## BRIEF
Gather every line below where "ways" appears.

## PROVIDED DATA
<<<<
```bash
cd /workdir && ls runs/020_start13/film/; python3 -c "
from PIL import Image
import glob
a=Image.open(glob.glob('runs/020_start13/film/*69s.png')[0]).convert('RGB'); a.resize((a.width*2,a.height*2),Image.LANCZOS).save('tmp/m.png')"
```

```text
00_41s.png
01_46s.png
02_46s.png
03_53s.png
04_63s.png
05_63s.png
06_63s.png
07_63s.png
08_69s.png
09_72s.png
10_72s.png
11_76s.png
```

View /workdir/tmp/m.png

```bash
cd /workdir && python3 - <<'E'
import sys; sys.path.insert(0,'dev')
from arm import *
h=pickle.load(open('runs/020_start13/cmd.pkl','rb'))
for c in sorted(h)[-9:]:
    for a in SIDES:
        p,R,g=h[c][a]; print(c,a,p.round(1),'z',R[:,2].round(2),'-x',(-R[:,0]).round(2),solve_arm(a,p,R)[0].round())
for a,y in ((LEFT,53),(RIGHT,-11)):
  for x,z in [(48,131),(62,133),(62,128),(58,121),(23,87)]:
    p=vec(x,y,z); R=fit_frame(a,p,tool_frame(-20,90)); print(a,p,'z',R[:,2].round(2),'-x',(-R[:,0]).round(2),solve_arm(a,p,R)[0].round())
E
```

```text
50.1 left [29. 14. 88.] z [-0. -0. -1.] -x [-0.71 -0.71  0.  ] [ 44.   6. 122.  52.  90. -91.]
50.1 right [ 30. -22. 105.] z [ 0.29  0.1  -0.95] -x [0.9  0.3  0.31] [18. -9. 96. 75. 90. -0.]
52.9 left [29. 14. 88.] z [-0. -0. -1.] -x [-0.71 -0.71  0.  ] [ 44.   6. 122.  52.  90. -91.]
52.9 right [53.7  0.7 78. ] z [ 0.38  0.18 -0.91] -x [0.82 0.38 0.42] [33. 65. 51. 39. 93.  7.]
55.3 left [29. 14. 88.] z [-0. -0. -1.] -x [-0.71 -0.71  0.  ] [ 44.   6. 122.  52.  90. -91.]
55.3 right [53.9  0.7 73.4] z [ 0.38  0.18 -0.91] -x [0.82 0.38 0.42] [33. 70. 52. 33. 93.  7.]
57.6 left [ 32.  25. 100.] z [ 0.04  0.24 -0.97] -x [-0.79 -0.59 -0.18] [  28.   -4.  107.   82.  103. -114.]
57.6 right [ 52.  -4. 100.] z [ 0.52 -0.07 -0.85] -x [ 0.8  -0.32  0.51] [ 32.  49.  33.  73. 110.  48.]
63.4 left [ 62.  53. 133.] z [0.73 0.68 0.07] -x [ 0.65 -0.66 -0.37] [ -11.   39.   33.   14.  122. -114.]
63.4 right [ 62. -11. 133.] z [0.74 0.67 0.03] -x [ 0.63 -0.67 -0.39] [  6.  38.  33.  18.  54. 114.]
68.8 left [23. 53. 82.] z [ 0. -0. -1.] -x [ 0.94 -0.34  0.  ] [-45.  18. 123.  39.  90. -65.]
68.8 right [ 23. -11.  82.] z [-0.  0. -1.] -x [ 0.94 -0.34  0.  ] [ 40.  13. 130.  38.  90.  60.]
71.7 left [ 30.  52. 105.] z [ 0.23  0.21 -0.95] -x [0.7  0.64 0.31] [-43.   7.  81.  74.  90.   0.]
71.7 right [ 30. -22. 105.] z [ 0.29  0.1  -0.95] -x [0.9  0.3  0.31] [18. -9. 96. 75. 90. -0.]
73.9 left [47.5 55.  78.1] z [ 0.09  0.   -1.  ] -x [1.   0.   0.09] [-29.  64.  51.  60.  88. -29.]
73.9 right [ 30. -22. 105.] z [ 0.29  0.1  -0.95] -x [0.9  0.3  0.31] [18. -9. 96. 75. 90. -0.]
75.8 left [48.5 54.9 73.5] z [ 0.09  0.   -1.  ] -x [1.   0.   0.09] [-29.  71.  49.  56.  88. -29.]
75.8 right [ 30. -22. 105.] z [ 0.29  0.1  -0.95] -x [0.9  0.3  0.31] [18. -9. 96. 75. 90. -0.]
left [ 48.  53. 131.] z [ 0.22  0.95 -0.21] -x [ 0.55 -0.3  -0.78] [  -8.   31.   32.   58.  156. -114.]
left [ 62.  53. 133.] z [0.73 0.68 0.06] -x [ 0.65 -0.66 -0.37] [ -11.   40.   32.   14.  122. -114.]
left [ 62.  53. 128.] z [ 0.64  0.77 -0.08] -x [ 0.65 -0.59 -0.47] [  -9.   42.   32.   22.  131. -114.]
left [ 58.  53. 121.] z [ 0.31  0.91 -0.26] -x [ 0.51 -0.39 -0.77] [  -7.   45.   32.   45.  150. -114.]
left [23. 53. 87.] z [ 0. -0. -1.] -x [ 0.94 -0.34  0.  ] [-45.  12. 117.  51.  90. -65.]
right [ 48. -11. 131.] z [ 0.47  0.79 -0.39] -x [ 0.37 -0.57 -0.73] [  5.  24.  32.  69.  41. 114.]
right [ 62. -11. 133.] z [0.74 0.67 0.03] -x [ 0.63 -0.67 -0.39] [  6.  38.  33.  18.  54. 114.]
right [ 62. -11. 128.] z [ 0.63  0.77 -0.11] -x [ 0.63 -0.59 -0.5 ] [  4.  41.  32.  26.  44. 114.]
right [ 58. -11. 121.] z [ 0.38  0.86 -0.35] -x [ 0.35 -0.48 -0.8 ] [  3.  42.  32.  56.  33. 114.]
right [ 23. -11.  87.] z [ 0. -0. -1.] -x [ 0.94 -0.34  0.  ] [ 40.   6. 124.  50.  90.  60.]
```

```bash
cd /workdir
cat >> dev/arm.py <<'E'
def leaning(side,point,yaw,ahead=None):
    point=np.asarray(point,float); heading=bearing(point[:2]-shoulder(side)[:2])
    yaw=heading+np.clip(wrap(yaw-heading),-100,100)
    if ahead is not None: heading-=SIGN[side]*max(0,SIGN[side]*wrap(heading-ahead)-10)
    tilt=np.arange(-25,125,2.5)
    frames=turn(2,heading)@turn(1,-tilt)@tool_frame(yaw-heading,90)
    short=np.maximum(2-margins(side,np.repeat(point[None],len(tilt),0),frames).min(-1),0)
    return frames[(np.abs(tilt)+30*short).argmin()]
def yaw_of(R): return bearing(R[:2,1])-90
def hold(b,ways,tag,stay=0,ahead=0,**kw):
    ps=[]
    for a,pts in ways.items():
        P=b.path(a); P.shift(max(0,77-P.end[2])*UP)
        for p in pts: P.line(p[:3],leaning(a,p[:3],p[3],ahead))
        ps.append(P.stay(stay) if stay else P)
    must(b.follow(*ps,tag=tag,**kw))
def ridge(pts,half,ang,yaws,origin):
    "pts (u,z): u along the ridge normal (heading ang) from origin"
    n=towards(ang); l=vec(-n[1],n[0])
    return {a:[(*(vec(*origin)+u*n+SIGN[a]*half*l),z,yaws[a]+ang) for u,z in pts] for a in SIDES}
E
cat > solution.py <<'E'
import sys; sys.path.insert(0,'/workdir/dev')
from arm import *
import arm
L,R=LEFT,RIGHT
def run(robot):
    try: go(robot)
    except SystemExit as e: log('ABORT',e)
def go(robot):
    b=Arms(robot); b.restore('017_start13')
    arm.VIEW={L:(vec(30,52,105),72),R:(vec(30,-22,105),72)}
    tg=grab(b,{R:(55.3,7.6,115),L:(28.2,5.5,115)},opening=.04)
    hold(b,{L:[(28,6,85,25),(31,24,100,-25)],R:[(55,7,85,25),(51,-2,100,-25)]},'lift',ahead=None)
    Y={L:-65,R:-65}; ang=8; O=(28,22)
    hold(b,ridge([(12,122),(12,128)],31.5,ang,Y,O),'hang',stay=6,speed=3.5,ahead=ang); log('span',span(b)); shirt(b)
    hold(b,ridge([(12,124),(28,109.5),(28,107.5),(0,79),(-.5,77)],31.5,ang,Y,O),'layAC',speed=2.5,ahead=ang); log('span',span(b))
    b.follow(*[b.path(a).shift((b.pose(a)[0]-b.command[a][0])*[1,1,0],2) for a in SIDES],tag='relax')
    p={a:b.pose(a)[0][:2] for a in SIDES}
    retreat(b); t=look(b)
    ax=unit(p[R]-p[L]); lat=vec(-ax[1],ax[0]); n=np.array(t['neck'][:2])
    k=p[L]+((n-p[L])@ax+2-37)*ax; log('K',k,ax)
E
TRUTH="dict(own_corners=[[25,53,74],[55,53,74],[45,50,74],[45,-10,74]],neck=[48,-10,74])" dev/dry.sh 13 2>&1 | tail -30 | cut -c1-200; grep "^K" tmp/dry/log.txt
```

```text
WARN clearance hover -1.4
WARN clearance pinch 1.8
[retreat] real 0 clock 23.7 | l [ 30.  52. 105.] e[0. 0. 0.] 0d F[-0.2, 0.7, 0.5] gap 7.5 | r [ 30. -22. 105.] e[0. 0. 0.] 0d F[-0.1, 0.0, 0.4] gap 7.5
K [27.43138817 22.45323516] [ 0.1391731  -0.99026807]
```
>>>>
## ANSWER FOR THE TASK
def hold(b,ways,tag,stay=0,ahead=0,**kw):
    for a,pts in ways.items():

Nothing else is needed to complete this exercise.